I was always at the top of my class.
Getting good grades in school was expected because my parents knew that I was capable. I remember hearing that other kids received payments for “A’s,” and I brought this idea to my parents, but they weren’t interested. The grade mattered less than doing your best. That was the expectation.
Sitting in the Small Business Development Center, across from my first business coach, he asked what my close rate was. I wasn’t as business savvy then. I had to ask for the explanation, “How many people decide to work with you once they learn about your service?”
“Oh, that’s easy, almost all of them,” I responded.
I could see the look of skepticism. And asked, “That’s not unusual, right?”
Wrong. It was very unusual.
The discussion continued on goals and my success at reaching them. I stated matter-of-factly, “I achieve ALL of my goals. After all, I teach people how to set goals. I should be able to do it myself, right?”
It wasn’t long after that that I began reaching beyond the familiar. I started moving into areas that stretched my imagination and success rate.
My close rate dropped.
And so did my goal achievement.
What I didn’t know then – or didn’t have the term for – was that I was a “High Achiever.”

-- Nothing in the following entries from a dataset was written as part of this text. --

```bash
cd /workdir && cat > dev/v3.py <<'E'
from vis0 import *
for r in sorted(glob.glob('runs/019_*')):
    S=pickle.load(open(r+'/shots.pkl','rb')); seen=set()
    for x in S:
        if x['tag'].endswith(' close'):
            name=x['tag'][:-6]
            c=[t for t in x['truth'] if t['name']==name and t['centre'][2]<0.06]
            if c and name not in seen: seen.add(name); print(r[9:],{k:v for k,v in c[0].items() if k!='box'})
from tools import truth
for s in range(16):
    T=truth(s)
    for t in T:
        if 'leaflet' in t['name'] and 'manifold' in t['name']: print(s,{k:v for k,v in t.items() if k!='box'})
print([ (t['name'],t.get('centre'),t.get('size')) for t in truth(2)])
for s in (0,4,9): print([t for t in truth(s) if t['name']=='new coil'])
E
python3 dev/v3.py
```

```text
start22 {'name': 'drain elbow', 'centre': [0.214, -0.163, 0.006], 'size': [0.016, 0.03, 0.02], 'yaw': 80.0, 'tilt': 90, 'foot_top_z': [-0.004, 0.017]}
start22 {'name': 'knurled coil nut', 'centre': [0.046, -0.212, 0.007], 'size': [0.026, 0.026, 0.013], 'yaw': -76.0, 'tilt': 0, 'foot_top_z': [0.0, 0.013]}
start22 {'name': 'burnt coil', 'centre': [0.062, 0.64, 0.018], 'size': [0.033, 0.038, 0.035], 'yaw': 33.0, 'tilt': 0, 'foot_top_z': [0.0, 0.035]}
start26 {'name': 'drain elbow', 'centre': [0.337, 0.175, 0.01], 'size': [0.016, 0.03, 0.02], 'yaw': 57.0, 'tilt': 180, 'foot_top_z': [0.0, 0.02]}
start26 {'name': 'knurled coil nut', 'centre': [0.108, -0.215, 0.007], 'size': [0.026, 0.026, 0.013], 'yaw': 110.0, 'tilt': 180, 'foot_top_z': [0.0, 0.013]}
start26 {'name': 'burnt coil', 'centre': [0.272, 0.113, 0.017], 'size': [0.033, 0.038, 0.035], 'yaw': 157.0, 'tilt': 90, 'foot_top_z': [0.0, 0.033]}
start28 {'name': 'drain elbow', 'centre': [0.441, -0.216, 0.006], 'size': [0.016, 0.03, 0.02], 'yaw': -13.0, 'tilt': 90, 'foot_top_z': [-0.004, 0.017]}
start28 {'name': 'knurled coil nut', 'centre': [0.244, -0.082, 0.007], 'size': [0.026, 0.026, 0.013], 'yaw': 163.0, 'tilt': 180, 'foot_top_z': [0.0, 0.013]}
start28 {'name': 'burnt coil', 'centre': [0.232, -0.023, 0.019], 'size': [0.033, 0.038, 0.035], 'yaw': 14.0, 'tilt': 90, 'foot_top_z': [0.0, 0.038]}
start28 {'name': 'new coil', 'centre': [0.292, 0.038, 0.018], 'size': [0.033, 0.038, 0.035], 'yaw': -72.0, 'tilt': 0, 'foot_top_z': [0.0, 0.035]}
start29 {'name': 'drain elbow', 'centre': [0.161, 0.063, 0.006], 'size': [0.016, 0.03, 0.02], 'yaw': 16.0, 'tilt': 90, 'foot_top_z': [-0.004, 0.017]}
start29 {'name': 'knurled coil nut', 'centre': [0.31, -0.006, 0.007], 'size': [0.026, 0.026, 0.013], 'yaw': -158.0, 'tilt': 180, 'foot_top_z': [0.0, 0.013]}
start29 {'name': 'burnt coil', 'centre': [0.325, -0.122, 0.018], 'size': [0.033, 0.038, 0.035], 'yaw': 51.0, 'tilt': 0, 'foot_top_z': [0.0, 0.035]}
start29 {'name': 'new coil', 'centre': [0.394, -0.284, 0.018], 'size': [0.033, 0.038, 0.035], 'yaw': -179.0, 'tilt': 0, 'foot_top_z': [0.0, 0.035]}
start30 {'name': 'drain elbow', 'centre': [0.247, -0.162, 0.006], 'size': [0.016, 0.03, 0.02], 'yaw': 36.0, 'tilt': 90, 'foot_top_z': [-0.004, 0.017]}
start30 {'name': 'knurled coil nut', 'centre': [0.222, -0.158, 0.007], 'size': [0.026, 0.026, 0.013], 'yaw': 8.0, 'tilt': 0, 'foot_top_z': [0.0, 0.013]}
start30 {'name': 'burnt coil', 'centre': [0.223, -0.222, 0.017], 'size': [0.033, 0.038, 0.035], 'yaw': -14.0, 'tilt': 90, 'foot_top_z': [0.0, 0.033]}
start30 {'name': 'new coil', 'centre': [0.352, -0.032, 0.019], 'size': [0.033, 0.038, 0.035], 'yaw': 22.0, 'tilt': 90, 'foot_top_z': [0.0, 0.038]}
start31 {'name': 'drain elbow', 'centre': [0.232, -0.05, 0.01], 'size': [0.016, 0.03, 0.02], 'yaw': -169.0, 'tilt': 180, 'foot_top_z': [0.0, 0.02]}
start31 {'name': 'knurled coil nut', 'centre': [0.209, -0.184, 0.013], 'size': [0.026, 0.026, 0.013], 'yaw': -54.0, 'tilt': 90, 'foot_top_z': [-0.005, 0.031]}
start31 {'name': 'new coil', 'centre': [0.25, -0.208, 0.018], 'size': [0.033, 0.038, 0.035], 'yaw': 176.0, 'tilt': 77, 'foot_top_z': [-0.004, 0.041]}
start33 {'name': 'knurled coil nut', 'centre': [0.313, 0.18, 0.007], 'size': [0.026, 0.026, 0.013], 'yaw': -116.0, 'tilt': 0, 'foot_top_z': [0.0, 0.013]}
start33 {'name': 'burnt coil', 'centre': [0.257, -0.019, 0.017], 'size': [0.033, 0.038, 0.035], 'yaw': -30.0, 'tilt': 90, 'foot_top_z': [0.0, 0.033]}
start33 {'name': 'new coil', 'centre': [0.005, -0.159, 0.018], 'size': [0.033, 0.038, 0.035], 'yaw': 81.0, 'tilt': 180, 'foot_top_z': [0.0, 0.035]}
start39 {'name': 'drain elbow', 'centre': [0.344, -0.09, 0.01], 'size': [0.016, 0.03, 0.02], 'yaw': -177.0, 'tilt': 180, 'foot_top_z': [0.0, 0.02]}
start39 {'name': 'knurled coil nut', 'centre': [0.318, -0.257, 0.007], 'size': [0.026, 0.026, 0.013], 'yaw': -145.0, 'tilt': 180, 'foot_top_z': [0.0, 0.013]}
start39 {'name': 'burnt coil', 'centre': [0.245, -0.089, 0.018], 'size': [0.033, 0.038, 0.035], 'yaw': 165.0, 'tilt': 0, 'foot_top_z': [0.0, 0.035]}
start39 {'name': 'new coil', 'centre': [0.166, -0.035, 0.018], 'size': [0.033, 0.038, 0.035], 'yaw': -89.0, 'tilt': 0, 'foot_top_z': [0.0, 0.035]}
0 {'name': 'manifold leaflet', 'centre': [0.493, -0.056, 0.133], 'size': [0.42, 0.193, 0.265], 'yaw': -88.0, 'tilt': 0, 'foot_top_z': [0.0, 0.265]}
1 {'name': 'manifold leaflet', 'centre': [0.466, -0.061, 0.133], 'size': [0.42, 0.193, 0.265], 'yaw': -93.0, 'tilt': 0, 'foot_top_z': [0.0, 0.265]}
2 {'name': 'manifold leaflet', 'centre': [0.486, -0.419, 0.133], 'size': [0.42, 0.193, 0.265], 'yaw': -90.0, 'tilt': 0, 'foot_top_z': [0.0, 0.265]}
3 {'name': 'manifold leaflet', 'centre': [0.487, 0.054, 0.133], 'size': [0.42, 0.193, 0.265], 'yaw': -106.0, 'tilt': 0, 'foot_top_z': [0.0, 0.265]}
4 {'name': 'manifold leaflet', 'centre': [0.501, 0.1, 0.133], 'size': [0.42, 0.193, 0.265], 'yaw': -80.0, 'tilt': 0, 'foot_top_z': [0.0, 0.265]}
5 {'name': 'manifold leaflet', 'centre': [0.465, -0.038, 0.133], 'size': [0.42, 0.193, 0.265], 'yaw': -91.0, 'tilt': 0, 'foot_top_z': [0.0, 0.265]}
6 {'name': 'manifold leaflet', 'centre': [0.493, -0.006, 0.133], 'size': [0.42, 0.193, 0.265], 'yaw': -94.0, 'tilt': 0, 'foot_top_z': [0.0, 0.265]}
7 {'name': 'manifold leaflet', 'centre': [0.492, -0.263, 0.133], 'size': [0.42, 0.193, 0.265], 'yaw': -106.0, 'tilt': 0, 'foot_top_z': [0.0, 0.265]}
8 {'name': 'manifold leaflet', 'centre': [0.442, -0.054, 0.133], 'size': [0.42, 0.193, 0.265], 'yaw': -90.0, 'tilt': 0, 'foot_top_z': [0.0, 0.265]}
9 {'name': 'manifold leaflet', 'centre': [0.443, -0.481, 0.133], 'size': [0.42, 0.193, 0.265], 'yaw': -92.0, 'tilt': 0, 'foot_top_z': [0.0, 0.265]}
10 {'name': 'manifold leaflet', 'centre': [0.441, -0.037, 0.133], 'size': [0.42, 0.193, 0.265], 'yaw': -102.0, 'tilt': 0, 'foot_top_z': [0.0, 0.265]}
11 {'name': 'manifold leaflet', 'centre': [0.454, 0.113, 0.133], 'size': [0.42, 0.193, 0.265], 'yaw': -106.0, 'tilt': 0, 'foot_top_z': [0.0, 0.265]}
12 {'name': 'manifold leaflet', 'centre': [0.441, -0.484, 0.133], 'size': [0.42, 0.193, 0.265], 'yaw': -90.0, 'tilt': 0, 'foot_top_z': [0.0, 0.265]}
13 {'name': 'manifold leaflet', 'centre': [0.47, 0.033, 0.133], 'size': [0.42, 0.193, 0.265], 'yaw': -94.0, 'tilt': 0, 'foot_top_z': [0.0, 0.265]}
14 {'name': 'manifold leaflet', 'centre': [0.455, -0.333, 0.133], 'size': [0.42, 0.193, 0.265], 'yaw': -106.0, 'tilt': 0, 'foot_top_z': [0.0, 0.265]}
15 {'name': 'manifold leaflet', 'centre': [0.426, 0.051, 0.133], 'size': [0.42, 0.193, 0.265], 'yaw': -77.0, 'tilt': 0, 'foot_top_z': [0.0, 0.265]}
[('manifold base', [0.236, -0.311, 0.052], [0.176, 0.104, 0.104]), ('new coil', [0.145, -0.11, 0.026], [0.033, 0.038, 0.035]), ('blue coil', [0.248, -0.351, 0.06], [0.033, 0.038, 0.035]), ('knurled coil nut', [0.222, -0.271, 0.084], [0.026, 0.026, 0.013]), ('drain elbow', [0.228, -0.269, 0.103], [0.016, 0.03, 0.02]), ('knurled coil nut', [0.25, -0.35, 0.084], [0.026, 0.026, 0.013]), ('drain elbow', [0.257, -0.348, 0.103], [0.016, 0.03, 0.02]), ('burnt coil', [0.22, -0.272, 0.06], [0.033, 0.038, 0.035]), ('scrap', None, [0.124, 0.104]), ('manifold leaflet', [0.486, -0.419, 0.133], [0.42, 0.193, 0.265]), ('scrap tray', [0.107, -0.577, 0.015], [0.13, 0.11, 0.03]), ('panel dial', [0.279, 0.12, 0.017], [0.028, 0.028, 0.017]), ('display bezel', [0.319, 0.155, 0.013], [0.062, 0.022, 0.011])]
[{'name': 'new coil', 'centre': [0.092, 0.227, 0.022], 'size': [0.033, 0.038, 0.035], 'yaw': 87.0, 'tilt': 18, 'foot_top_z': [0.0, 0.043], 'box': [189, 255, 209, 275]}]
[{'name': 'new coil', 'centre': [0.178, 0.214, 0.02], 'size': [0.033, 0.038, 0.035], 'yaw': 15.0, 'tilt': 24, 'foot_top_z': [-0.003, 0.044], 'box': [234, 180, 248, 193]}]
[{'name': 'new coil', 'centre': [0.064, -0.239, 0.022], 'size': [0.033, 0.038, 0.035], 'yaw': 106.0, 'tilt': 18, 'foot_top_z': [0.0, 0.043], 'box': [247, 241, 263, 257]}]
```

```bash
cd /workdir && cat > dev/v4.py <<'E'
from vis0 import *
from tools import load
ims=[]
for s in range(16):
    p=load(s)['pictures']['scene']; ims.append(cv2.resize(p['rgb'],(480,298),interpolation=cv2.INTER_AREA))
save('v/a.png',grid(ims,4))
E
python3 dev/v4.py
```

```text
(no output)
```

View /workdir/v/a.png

One night when the early Sappari Solutions, LLC team was enjoying dinner together, we went around the table and shared one word that described the person next to us. My good friend’s husband said, “Achiever.” That was me! I accepted it and embraced it. I felt “seen.”
And then, the night that I was admitted to the hospital at 31 years old for chest pains, he adjusted my title to “Overachiever.”
And I’m not the only one.
There are others out there like me.
Maybe you are an overachiever, too.
We have a tendency to surround ourselves with people who think like us.
But is being an overachiever all it’s cracked up to be?
VeryWellMind shared this about overachievers:
“Overachievers tend to believe that the only thing that matters is reaching the outcome. They judge themselves by this standard and they also believe that others judge them in the same way.
Failure is not just part of the process for an overachiever—it is how they measure their worthiness. Poor outcomes can be devastating, so an overachiever will go to any ends to avoid such failings.
When they do reach a goal, an overachiever is more likely to experience feelings of relief that they were able to avoid failing. Rather than feeling pride or joy in their accomplishment, they are simply relieved that they have not failed.”
And throughout high school and college, we experienced very few – if any – failures. We knew the steps we needed to take to achieve good grades and get that diploma – often with honors.
Then, as we stepped into our professional careers – often in the corporate world – we knew the steps we needed to advance and move up the ladder. And we did it.
So, of course, when we made the transition to becoming a business owner, we thought that we were unstoppable. We’d done it before. Followed the steps. Success occurred. Failure was not an option.
Yet maybe you experienced missteps along the way that were costly.
Perhaps success took longer than you thought it would.
Or you experienced failure.
Because when you are the leader/owner of a business, there are no set rules or books that are going to show you the one and only route to achieve success.
The path meanders.
There will be roadblocks.
Some routes will take longer than others.
You’ll reach dead ends.
Failure will occur.
And while your brain is saying, “Failure is not an option,” – you should be saying, “Failure doesn’t define me.”
Because truly, failure is a learning opportunity – if you just take the time to look at it as such.